Can evinden vurulan tarih


Göz alabildiğince uzanan harap sokaklardan, caddelerden geçerek tek tek bütün mahalleleri geziyoruz. Bir taraftan Suriye Ordusu’nun kuşatması ve saldırıları, diğer taraftan radikalleşen veya IŞİD, Nusra Cephesi gibi örgütlerin hızla güçlendiği silahlı grupların kontrolündeki Doğu Halep’te yaşayanların büyük kısmı ya Batı Halep'e ve Lazkiye gibi bazı kentlere gitmiş. Türkiye ve Lübnan’a göç edenlerin sayısı da bir hayli fazla. Halep’in doğu mahalleleri tarihi alan içinde değil, büyük bölümü yeni binalardan oluşuyor. Ama görüntü yine de iç acıtıcı ve savaşın yok ediciliğini bütün çıplaklığıyla gözler önüne seriyor.

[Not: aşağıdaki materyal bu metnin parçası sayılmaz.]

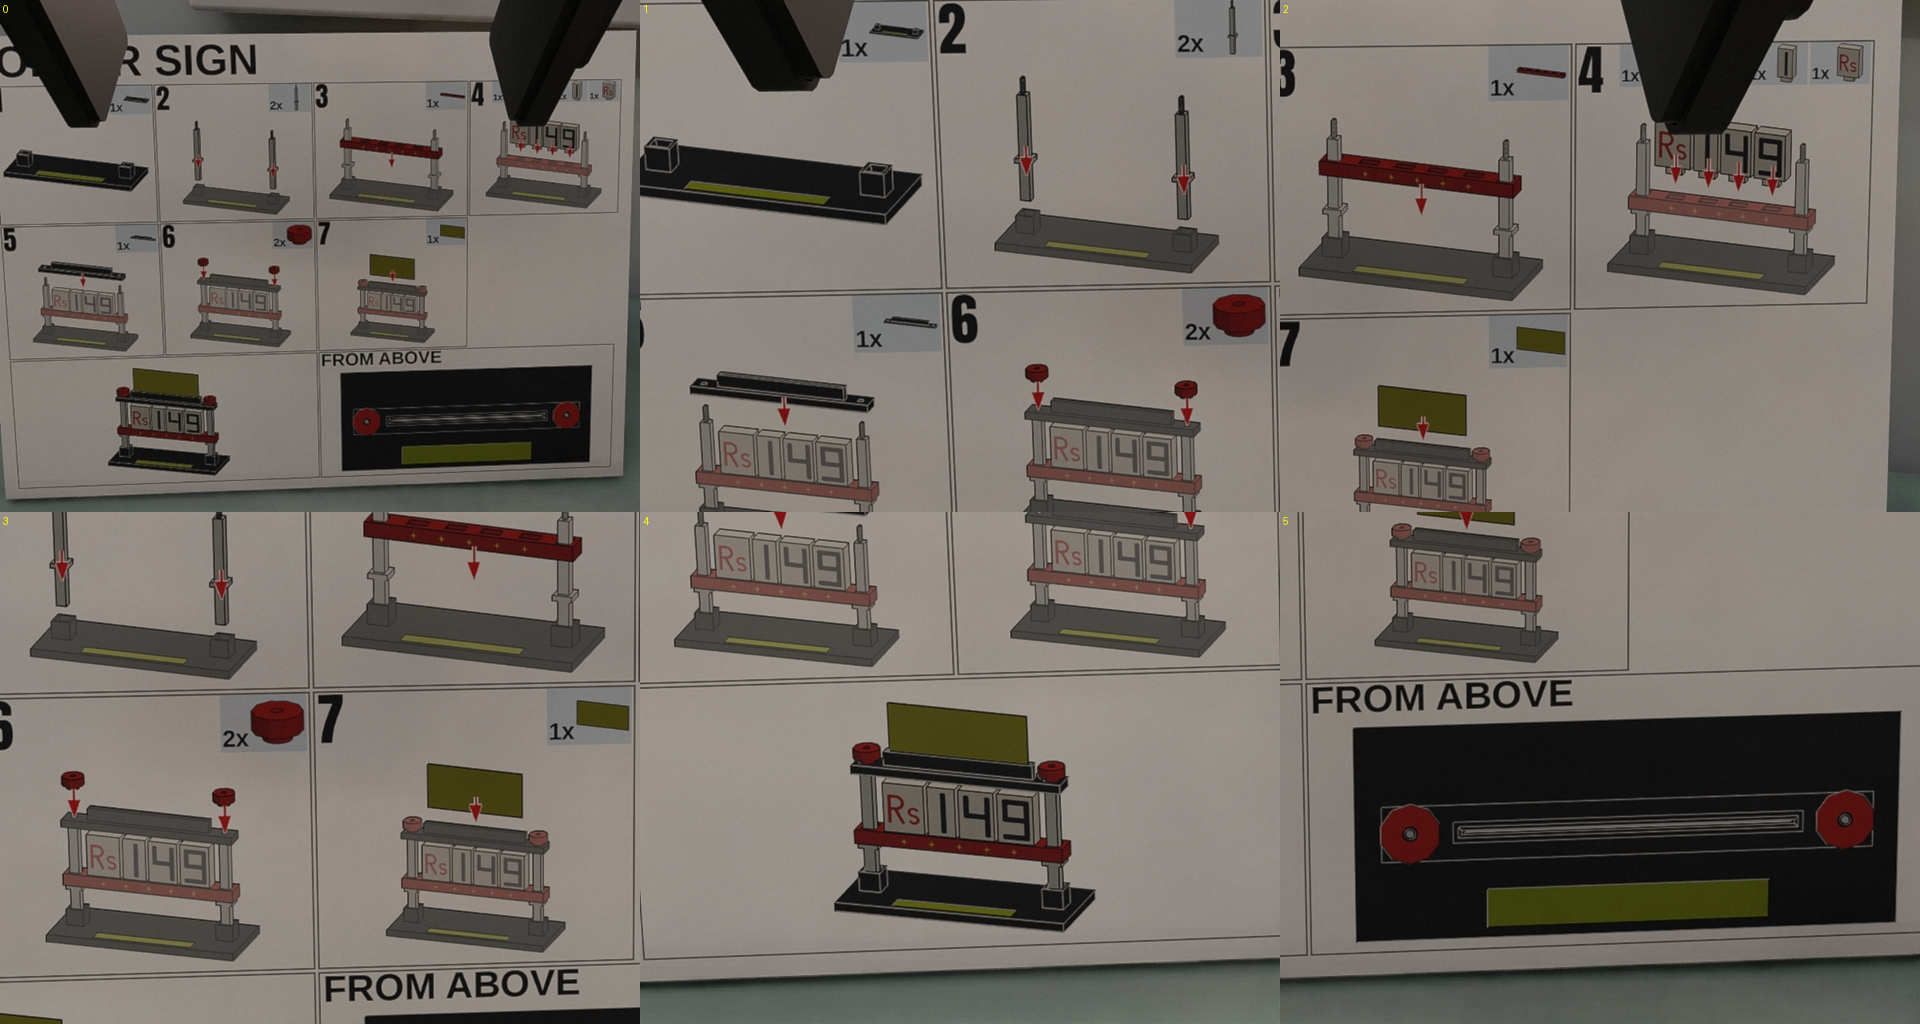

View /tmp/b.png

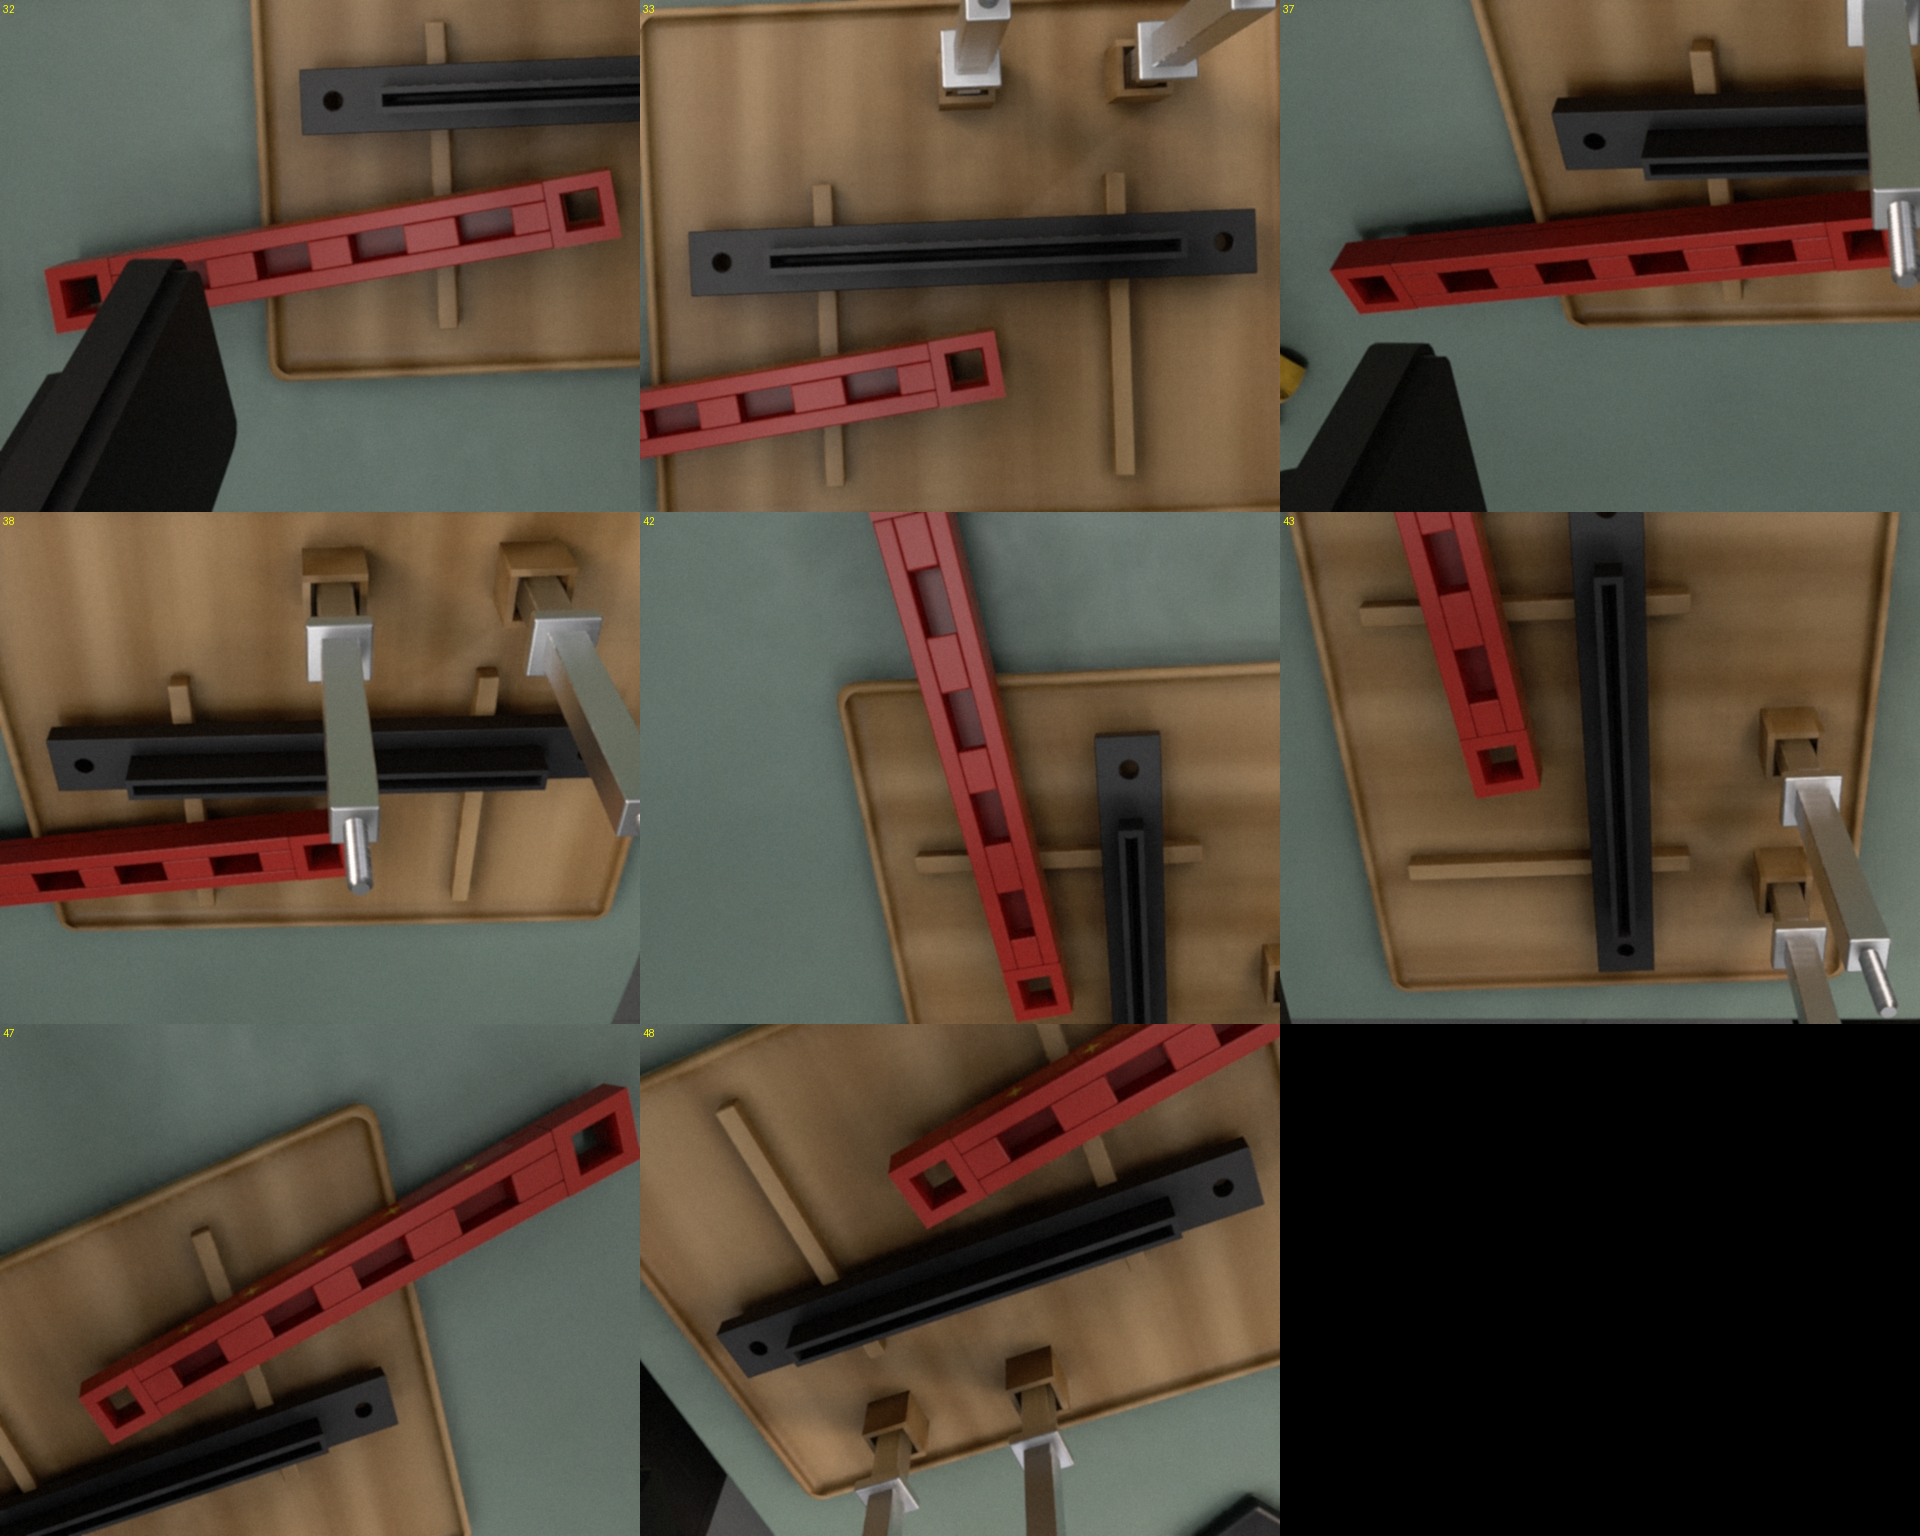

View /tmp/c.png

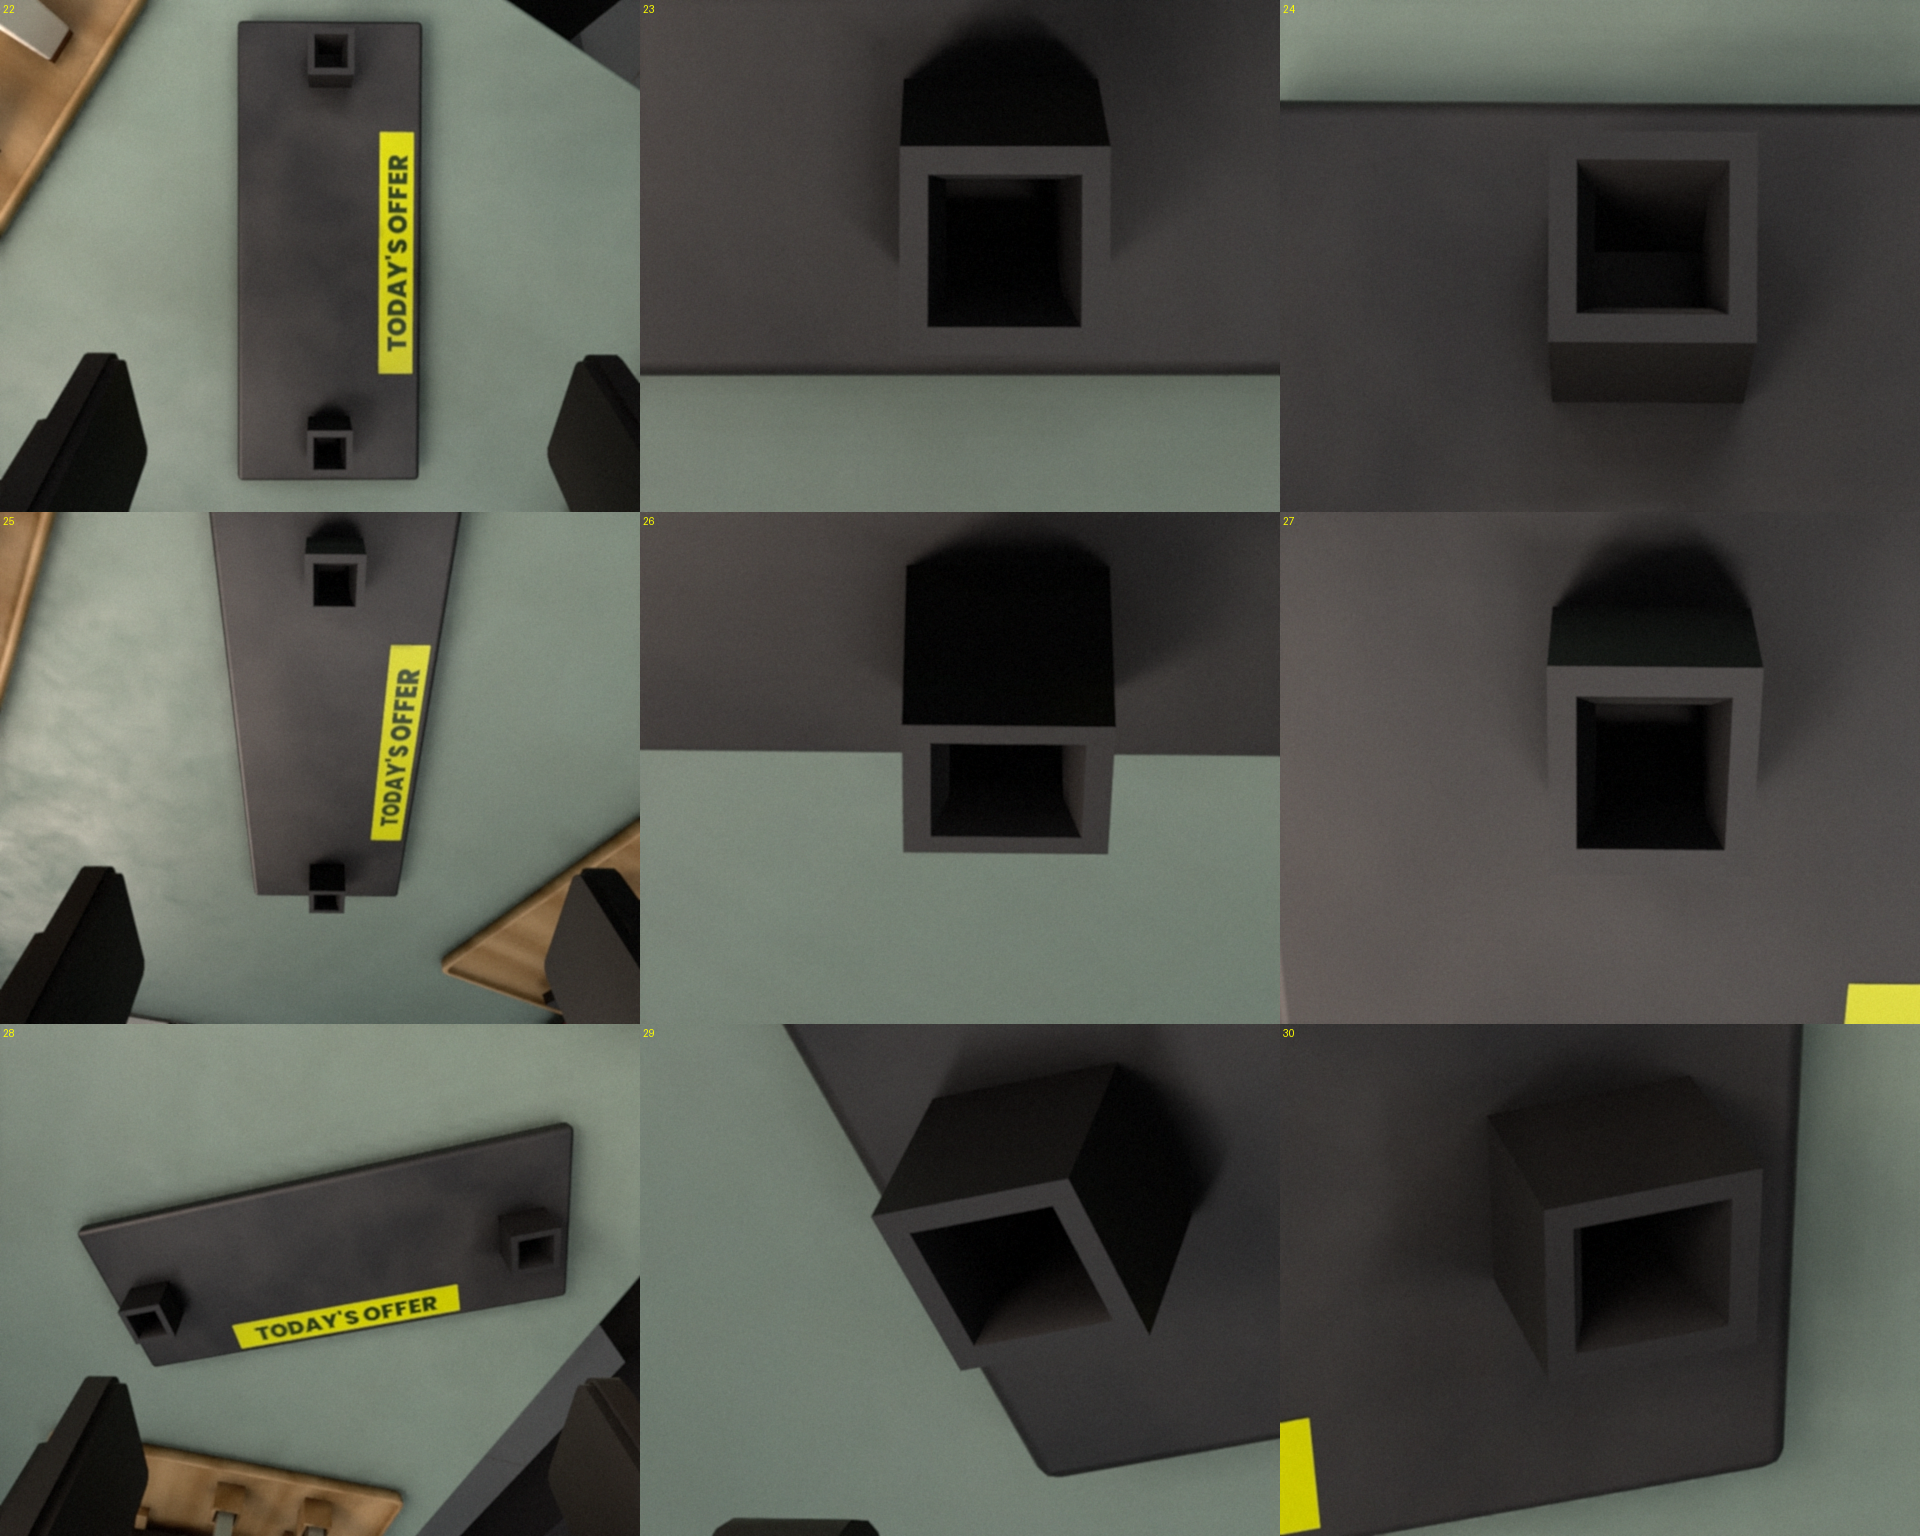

Savaş öncesiyle kıyaslandığında tanımayacak durumda olduğu ifade edilen bölgede gezdiğimiz yerlerdeki binaların neredeyse tamamı kullanılmayacak durumda. Anayollar ve caddeler araç trafiğini sağlayacak kadar temizlenmiş. Ana güzergâhtaki sokaklarda ise çalışmalar tehlikeye rağmen sürüyor. Tehlikeli çünkü silahlı grupların, teröristlerin tuzakladığı mayınlar ve bombalar halen duruyor. Savaşın ağır izlerini taşıyan ve görüntü olarak birbirinden pek farkı kalmayan Şaar, Bustan el Kasr, Selahaddin, Tarık el Bab, Miyesser, Fardos, Zebdiye, el Maksut, Şeyh Said gibi doğu mahallelerinde uyarılar altında geziyoruz. Kontrol noktalarını ve askerleri görüntülemek dışında fotoğraf çekimine izin var. Savaş sona erince Batı Halep’e gidenlerden evlerini, işyerlerini, geride bıraktıklarının durumunu görmeye gelenler var sokaklarda. Kimileri birkaç parça eşya; artık sağlam ne bulduysa alıp götürmeye çalışıyor. 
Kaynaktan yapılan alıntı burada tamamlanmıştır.